I defined a base BenchmarkSpecification class which has the get_train_test_split() endpoint. Any object instantiated from this class will have the split attribute which specifies how to do the split. Without making assumptions on where a mixin object gets mixed into, how does a SplitterMixin access these attributes? The following would work:

class Benchmark:

    def get_train_test_split(self):
        self.execute_split(self.split)

    def execute_split(self, indices, ...):
        ...

class SplitMixin:
    def execute_split(self, indices, ...):
        ...

Is there a better way?

If not, would you make the execute_split() method private / protected (i.e. _execute_split())?

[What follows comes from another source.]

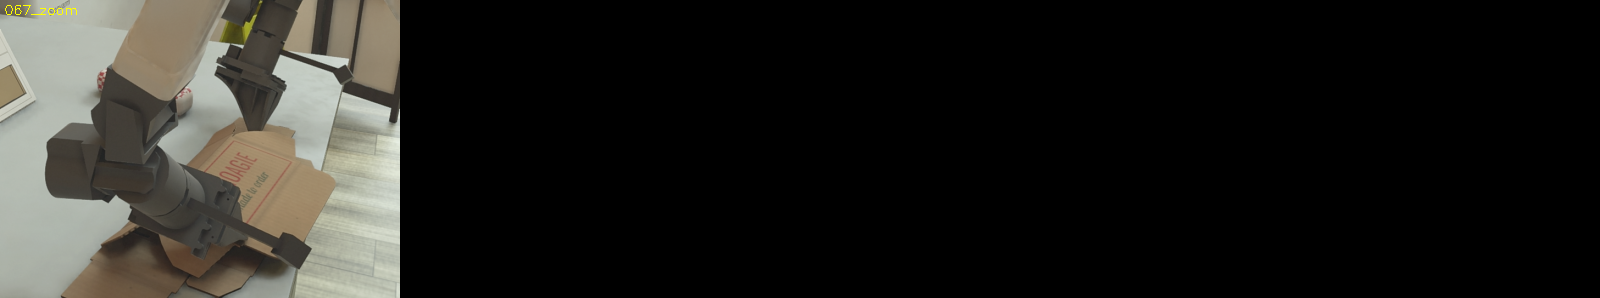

jstlaurent commented 1 year ago

I defined a base BenchmarkSpecification class which has the get_train_test_split() endpoint. Any object instantiated from this class will have the split attribute which specifies how to do the split. Without making assumptions on where a mixin object gets mixed into, how does a SplitterMixin access these attributes? The following would work:

class Benchmark:

    def get_train_test_split(self):
        self.execute_split(self.split)

    def execute_split(self, indices, ...):
        ...

class SplitMixin:
    def execute_split(self, indices, ...):
        ...

Is there a better way?

If not, would you make the execute_split() method private / protected (i.e. _execute_split())?

I'm not quite sure what you're asking @cwognum. Is your question "How do mixins access attributes from the class they are mixed-in with?" If so, this works:

class Benchmark:

    splits: list[SplitType] = []

class SplitMixin:
    """
    Intended to be mixed-in with something that has a 'split' attribute
    """
    def method_using_attribute():
        for split in self.split:
            ...

class SplittingBenchmark(SplitMixin, Benchmark):
    """
    Can call 'method_using_attribute' from SplitMixin and it all works
    """
    def __init__(self, splits: list[SplitType]):
        self.splits = splits

Or are you asking about something else?

cwognum commented 1 year ago

Thank you! I assumed that wouldn't work, but looking at it again I'm not sure why. What is throwing me off is that the IDE gives a unresolved attribute reference for the SplitMixin class in your example. Is there a way to specify which attributes we expect for the mixin class?

jstlaurent commented 1 year ago

Thank you! I assumed that wouldn't work, but looking at it again I'm not sure why. What is throwing me off is that the IDE gives a unresolved attribute reference for the SplitMixin class in your example. Is there a way to specify which attributes we expect for the mixin class?

One way to do it in a mixin is to define them there as well:

class SplitMixin:
    """
    Intended to be mixed-in with something that has a 'split' attribute
    """
    splits: list[SplitType] = []

    def method_using_attribute():
        for split in self.split:
            ...

It does get a little cumbersome with a lot of mixins. You can also have the mixin class inherit from the base class:

class Benchmark:

    splits: list[SplitType] = []

class SplitMixin(Benchmark):
    """
    Intended to be mixed-in with something that has a 'split' attribute
    """
    def method_using_attribute():
        for split in self.split:
            ...

It's a little clunky because what we'd rally want to have is Traits, but Python doesn't support that construct.

Or you can do what most people do and add a no-qa comment on the line.